The biggest key to Saturday’s 3-2 overtime victory over the Buffalo Sabres was tightening up defensively after a stretch of relying on the goaltenders to deal with too manyscoring opportunities. The other key was what has been in evidence all season: There are flat-out better players on the roster than in previous years. Specifically, 19-year-old Lucas Raymond — who scored in overtime — and 20-year-old Moritz Seider.

“I think it’s guys coming in with their attitudes,” Larkin said when asked to elaborate. “We have guys that have been here for a little bit that are still young players, we have new young players that came in with a fresh start and a hunger to help the team and an excitement to be in Detroit and be a Red Wing. We have older players that have been there and done that, and they really guide the young players. It’s been a special feeling and we need to keep it going and we need to continue to get better.”
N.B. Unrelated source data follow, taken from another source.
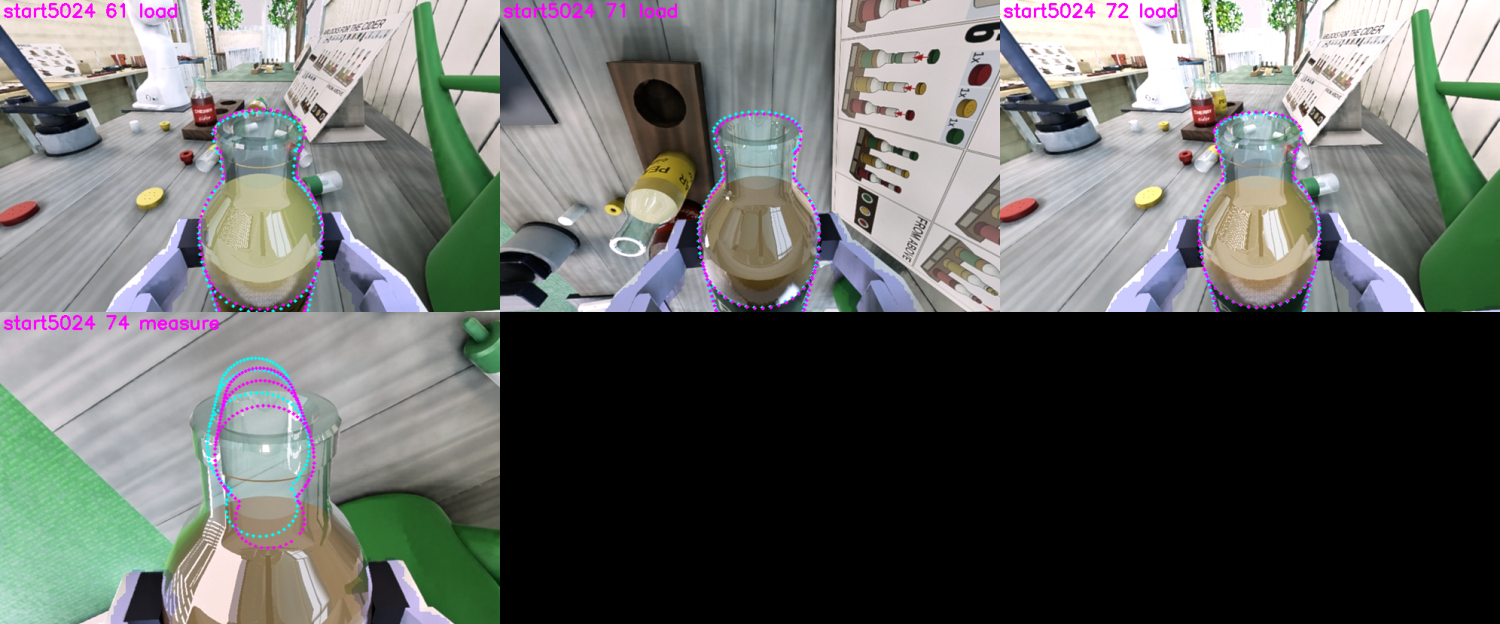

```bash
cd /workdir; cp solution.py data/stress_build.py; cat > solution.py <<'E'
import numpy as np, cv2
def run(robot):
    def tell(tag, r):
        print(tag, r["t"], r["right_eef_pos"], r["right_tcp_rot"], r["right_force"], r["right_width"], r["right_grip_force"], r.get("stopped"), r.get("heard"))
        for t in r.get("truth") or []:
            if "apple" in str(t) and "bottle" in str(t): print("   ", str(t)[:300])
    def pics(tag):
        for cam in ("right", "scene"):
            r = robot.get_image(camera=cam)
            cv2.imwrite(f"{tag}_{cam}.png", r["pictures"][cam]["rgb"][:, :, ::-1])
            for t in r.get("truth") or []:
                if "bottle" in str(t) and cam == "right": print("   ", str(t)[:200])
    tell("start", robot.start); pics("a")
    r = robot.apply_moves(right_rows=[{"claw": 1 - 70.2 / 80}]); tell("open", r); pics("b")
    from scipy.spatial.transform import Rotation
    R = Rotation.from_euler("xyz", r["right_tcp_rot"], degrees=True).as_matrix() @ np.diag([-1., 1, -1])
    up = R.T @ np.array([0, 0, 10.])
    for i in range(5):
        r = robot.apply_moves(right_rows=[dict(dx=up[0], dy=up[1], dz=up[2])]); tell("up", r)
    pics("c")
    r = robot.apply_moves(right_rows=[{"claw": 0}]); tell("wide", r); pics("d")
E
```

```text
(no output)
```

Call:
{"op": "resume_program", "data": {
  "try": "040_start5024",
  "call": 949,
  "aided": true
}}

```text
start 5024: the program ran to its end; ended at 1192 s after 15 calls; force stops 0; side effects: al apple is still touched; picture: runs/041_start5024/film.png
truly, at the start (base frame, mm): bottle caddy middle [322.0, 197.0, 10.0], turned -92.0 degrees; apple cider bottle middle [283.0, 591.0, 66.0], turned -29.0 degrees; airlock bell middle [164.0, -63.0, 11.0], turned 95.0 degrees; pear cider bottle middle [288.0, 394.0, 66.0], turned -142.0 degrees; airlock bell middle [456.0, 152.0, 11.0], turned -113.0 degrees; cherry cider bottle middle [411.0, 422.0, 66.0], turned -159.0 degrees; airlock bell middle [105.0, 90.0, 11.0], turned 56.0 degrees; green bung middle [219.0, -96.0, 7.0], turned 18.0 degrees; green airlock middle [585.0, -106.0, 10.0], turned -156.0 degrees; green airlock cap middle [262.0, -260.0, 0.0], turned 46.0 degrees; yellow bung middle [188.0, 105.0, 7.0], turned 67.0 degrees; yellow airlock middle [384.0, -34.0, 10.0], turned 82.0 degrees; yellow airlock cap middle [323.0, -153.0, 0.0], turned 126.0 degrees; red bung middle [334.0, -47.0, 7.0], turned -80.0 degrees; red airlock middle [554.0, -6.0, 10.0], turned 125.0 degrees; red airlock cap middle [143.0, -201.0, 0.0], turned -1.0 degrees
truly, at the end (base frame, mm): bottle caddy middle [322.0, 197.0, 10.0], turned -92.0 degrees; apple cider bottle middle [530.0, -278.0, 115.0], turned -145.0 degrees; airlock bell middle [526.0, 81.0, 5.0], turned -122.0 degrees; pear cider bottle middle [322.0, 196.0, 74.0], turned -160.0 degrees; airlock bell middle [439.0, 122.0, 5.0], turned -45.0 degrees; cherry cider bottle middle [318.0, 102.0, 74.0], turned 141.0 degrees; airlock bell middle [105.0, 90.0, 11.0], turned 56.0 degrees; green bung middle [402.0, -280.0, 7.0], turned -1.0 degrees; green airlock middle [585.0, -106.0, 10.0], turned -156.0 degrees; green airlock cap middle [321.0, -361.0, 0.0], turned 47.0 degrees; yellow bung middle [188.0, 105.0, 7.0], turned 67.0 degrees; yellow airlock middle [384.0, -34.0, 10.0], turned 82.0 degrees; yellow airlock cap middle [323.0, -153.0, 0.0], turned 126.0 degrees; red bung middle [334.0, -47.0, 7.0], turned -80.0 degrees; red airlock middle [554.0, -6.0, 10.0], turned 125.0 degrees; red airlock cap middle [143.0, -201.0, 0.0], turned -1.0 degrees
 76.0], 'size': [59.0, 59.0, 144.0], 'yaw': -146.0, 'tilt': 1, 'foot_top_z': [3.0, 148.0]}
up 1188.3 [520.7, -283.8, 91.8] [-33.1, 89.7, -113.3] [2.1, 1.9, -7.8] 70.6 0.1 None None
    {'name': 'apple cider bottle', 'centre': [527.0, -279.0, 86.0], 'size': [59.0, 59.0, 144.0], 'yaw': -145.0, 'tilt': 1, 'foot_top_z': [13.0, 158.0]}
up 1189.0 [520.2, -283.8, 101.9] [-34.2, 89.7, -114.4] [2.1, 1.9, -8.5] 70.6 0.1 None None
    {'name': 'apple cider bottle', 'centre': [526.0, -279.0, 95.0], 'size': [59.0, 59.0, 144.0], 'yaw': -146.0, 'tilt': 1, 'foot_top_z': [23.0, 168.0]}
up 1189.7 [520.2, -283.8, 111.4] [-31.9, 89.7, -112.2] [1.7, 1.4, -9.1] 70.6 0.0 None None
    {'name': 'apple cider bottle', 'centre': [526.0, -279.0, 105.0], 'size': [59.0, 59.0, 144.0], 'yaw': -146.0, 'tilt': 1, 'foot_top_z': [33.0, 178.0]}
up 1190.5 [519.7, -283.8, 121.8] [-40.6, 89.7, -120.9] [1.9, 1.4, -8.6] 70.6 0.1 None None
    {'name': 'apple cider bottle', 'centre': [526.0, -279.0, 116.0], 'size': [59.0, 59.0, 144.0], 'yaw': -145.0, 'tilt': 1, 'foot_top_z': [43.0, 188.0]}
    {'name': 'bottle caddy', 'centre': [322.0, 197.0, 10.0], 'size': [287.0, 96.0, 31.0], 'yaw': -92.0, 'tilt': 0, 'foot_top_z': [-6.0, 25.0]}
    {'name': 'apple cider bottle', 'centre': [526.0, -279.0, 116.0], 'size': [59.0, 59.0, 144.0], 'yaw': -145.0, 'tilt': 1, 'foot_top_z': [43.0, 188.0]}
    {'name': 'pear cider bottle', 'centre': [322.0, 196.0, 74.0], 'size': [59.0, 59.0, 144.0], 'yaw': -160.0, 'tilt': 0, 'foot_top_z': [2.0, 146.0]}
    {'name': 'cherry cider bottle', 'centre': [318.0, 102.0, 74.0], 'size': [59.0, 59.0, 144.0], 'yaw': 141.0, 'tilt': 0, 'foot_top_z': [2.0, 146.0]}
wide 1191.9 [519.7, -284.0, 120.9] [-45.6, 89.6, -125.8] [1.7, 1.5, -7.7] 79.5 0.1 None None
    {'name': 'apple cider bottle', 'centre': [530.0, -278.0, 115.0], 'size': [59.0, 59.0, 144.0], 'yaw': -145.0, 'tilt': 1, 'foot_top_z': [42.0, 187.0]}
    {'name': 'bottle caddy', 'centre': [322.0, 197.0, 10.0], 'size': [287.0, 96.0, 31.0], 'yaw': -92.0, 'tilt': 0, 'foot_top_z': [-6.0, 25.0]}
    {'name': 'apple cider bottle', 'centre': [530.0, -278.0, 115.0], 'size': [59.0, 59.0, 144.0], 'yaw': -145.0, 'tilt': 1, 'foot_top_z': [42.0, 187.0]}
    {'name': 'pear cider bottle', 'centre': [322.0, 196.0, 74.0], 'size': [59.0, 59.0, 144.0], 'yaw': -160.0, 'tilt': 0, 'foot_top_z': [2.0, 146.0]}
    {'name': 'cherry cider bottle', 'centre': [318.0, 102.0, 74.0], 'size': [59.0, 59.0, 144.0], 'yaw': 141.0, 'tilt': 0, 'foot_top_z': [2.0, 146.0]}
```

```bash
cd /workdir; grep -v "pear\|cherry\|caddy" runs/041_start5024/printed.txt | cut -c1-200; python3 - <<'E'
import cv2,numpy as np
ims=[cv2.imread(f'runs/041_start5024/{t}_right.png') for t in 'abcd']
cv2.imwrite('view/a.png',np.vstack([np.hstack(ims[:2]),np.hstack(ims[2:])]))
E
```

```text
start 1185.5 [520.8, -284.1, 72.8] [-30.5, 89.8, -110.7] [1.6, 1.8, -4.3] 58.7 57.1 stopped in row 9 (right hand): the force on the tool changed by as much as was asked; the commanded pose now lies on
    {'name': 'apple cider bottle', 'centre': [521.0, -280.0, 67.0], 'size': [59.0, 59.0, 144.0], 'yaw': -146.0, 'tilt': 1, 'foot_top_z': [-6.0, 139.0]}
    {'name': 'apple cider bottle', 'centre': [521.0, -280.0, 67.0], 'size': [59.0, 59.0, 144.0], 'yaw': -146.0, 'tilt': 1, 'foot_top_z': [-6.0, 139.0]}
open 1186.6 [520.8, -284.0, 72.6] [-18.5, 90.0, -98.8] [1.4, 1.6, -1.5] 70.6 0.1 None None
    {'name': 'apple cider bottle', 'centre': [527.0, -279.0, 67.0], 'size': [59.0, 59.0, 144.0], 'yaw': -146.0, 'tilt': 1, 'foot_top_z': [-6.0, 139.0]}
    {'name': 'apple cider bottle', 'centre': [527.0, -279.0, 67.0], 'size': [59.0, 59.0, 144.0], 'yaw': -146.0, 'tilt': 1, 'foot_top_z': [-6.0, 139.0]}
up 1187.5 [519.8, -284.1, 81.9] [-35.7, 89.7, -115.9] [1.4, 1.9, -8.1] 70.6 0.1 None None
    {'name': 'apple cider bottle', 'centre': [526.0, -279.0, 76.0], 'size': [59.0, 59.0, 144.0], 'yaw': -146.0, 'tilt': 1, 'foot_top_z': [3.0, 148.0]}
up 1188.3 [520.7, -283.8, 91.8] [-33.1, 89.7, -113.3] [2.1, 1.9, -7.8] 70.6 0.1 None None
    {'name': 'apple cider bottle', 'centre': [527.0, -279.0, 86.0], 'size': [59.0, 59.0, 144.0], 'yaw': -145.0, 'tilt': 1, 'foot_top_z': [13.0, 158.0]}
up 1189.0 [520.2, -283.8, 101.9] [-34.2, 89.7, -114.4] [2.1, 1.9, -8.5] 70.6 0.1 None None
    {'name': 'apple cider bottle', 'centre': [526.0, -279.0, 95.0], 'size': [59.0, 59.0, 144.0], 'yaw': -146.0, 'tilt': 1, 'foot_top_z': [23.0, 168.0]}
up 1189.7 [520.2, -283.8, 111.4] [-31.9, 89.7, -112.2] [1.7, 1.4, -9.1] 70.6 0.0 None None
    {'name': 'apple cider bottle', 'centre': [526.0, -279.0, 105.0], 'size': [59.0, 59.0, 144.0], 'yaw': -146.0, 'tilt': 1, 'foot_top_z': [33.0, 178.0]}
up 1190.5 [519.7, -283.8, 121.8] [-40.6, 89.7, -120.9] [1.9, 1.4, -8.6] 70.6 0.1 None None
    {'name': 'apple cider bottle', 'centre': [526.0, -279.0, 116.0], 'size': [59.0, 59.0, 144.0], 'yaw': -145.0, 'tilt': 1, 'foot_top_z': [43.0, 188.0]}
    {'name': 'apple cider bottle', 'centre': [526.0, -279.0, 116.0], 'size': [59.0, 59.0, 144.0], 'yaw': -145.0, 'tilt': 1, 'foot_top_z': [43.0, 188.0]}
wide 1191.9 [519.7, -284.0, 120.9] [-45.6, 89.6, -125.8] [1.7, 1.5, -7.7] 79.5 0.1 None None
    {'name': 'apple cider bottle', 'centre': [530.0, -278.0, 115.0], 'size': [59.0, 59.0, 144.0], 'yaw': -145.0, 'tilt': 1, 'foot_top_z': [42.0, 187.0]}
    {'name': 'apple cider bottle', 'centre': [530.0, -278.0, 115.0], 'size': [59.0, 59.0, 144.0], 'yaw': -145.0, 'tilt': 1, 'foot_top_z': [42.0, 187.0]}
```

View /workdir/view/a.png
Higher-ups in the organization don’t expect the Wings to advance to the playoffs, but they do expect to see progress. General manager Steve Yzerman shaped the roster by adding goaltender Alex Nedeljkovic and defenseman Nick Leddy and bringing back veterans Marc Staal and Sam Gagner. They’ve all made the Wings better, in ways big or small. Seider was expected to be a difference-maker. Raymond less so, because he had yet to play in North America, but both have been fantastic. With his latest goal, Raymond became the second teenager in franchise history to score in overtime; the other was Yzerman. (After abandoning regular-season overtime in 1942, the NHL brought it back for the 1983-84 season, Yzerman’s rookie year.)

What that has added up to is a team that’s been able to find a way out of rough waters.

“There’s a number of sides to being able to be resilient,” coach Jeff Blashill said. “Part of it is just having a little bit more infusion of talent. But that’s not everything. Part of it is the care level of our guys is extremely high. Our guys want to get our organization’s train on the right path. They want to have a really good season.

“There’s a lot of guys who are committed to trying to do everything they can to try to win hockey games. That might sound trivial, but it’s not.

In any sport, I don’t care if it’s pro sports or what, or college, or youth sports, there are times you have teams that are selfish and maybe aren’t totally committed to the No. 1 goal being winning, and there’s times, which I think this team has, where the No. 1 goal is winning. Certainly everybody wants to have a big piece of it and everybody wants to play a lot, but in the end, we’re willing to kind of put aside some of those personal things to try to win hockey games. I think that’s been part of the reason we’ve been able to be resilient.”

Contact Helene St. James at hstjames@freepress.com. Follow her on Twitter @helenestjames. Read more on the Detroit Red Wings and sign up for our Red Wings newsletter. Her book, The Big 50: The Detroit Red Wings is available from AmazonBarnes & Noble and Triumph Books. Personalized copies available via her e-mail.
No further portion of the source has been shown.